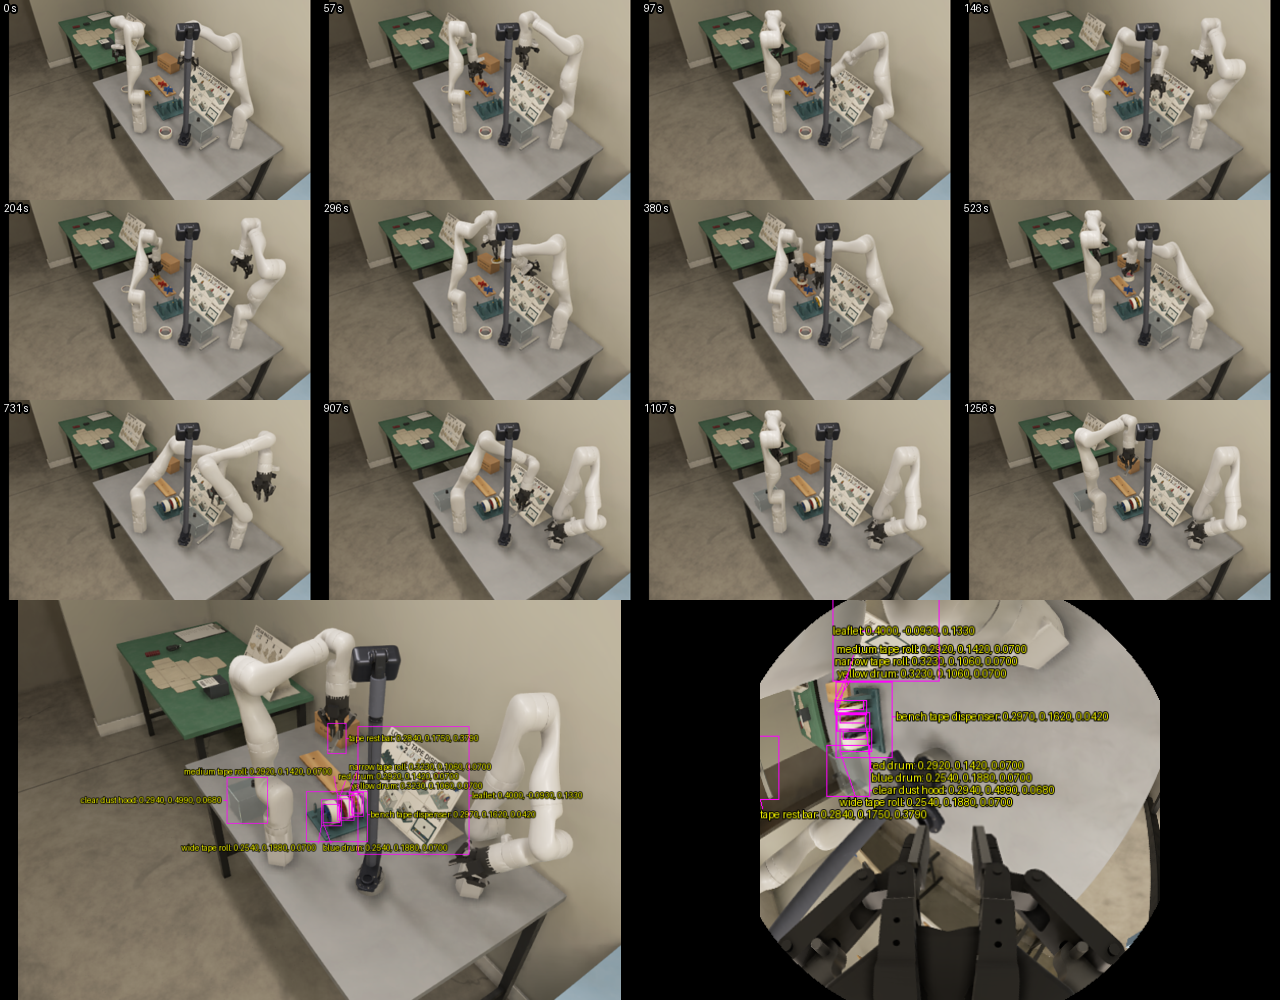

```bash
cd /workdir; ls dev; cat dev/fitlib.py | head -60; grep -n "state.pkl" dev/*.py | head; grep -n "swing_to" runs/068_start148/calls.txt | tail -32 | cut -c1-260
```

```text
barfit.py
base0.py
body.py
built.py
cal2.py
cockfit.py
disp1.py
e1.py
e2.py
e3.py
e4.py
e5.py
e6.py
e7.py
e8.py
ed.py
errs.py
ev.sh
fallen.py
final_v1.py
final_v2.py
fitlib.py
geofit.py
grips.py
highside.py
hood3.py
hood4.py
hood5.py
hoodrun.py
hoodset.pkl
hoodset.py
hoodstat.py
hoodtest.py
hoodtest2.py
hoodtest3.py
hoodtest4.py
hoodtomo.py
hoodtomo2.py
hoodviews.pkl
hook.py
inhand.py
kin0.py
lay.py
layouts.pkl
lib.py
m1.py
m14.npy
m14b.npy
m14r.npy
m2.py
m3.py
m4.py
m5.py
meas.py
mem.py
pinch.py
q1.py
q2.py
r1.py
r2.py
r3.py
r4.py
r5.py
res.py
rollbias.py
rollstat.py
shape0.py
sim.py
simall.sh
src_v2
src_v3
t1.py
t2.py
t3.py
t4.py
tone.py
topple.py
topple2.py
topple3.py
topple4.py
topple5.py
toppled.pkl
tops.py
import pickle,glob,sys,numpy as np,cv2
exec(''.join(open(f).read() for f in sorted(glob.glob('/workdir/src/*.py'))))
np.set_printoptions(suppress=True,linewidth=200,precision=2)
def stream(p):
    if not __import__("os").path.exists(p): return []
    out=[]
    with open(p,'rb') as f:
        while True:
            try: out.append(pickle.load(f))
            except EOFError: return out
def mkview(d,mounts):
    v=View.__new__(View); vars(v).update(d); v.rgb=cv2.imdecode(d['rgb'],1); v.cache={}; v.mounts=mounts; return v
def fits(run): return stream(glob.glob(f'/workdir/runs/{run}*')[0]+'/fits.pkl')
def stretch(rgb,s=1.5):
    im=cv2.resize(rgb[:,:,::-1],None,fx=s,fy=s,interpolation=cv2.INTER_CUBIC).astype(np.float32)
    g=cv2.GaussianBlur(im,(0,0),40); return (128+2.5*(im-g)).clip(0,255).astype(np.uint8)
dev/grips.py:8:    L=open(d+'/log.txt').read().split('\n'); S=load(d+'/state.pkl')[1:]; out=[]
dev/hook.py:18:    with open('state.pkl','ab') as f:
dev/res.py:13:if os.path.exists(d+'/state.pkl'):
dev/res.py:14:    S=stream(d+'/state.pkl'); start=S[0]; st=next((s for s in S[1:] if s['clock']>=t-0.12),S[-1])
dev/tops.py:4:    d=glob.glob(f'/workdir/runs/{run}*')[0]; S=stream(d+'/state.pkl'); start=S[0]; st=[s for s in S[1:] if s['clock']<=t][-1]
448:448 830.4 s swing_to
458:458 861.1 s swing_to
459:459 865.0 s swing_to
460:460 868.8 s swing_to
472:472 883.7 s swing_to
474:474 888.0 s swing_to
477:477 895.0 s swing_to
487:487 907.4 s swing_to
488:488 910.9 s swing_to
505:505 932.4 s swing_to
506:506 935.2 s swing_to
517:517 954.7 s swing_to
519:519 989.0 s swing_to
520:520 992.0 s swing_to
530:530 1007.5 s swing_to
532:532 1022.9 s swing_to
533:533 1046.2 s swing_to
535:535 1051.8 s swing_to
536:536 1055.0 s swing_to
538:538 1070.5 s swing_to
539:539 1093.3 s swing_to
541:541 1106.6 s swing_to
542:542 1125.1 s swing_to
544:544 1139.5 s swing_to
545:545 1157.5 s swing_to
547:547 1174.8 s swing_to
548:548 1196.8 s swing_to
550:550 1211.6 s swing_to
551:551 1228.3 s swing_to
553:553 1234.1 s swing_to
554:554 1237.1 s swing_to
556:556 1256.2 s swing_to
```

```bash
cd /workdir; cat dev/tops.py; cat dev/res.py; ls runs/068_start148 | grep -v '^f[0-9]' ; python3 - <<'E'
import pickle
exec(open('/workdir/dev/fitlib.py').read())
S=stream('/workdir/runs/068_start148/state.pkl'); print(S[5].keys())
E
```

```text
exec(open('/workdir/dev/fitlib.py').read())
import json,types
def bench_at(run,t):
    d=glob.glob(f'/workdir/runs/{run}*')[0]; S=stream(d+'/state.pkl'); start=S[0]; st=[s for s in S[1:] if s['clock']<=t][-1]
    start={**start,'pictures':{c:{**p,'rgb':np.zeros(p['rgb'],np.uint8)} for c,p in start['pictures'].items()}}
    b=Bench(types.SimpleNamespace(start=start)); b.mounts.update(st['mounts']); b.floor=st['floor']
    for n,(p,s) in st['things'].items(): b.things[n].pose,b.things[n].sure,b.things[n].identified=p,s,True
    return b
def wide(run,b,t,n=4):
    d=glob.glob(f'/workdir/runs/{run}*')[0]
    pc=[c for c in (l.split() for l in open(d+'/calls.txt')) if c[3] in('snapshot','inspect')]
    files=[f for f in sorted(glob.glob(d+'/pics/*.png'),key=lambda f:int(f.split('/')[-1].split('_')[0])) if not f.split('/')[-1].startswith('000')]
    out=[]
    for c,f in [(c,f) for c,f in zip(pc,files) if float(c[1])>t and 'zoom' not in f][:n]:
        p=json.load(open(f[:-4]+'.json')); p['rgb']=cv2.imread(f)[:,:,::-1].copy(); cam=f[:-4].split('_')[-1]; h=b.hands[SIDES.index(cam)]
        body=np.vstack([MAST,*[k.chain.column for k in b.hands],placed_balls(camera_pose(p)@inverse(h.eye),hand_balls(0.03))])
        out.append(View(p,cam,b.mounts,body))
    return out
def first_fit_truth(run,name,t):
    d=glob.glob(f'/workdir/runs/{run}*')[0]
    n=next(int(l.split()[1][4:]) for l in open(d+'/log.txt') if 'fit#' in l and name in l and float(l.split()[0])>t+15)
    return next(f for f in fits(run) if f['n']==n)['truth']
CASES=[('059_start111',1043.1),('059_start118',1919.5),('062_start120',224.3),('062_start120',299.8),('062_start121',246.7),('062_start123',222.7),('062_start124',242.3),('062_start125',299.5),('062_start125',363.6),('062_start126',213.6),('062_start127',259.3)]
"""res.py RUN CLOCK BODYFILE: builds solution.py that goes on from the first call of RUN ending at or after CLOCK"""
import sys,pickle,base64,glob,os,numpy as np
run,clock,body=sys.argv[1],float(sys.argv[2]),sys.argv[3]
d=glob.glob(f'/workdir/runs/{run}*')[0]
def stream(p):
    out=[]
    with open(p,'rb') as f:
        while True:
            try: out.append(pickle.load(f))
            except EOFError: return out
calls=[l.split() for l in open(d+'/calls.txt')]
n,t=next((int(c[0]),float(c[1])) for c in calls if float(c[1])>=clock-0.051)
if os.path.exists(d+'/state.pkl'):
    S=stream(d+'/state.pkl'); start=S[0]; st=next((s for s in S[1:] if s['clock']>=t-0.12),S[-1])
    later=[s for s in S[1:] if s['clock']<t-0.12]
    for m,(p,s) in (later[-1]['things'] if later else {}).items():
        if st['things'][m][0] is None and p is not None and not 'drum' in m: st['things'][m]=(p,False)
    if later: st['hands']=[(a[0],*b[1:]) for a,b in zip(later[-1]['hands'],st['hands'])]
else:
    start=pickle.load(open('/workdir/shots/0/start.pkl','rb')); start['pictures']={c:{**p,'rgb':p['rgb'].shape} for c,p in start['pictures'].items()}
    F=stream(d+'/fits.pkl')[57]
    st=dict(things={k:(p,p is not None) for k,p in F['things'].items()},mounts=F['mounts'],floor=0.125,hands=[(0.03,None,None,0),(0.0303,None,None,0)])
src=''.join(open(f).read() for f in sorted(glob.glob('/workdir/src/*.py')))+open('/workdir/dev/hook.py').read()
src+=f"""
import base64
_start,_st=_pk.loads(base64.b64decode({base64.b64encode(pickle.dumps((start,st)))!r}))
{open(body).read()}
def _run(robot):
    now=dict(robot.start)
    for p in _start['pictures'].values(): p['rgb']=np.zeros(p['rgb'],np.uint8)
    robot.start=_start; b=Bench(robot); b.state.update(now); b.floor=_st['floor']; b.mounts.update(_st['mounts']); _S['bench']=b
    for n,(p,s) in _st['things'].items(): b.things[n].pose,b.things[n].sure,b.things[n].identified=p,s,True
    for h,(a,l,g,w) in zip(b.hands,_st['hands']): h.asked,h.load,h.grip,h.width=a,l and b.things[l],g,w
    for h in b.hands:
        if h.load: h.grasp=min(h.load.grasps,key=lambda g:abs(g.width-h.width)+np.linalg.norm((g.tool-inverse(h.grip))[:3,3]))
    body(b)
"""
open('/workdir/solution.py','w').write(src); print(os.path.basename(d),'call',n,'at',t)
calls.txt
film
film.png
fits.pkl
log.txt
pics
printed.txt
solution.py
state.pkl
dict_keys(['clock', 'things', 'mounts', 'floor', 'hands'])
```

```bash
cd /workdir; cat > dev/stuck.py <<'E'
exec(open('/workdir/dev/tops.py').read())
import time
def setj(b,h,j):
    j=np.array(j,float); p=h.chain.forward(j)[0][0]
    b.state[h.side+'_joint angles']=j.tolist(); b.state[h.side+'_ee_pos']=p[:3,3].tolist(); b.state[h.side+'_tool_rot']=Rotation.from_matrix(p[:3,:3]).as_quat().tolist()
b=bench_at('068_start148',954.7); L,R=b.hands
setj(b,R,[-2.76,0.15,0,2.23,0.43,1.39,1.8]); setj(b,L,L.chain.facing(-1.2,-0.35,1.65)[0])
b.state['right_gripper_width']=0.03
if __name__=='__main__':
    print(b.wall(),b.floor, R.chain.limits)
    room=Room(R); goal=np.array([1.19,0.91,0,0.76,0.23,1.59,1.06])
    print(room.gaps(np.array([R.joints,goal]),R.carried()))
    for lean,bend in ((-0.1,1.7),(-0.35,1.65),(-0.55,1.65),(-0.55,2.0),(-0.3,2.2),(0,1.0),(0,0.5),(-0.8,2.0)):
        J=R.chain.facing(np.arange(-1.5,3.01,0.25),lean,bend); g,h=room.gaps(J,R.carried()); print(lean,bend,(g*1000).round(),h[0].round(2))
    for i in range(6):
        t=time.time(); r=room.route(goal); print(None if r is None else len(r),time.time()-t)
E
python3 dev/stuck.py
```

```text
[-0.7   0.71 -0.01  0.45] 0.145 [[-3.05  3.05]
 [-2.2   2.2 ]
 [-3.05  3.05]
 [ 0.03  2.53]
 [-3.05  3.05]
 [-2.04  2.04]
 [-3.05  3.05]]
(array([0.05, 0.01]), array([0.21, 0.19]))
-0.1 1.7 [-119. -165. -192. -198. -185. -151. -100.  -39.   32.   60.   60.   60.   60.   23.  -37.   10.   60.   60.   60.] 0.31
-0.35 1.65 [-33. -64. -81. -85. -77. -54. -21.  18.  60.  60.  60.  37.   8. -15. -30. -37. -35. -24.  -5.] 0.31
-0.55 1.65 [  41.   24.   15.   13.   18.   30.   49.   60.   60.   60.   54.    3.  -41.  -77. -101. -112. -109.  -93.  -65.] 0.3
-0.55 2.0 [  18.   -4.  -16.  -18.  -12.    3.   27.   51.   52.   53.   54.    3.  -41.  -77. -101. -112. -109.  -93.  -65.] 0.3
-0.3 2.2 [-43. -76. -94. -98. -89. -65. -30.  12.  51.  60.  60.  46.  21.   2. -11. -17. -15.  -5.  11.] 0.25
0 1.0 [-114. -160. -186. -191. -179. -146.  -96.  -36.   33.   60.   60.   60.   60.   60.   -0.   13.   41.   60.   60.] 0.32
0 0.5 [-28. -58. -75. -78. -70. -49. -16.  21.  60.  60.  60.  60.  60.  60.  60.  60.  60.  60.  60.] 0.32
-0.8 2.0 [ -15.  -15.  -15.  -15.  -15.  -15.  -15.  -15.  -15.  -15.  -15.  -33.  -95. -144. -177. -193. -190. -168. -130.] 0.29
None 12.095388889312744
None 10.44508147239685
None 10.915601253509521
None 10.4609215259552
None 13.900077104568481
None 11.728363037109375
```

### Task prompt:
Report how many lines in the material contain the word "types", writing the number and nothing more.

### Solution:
2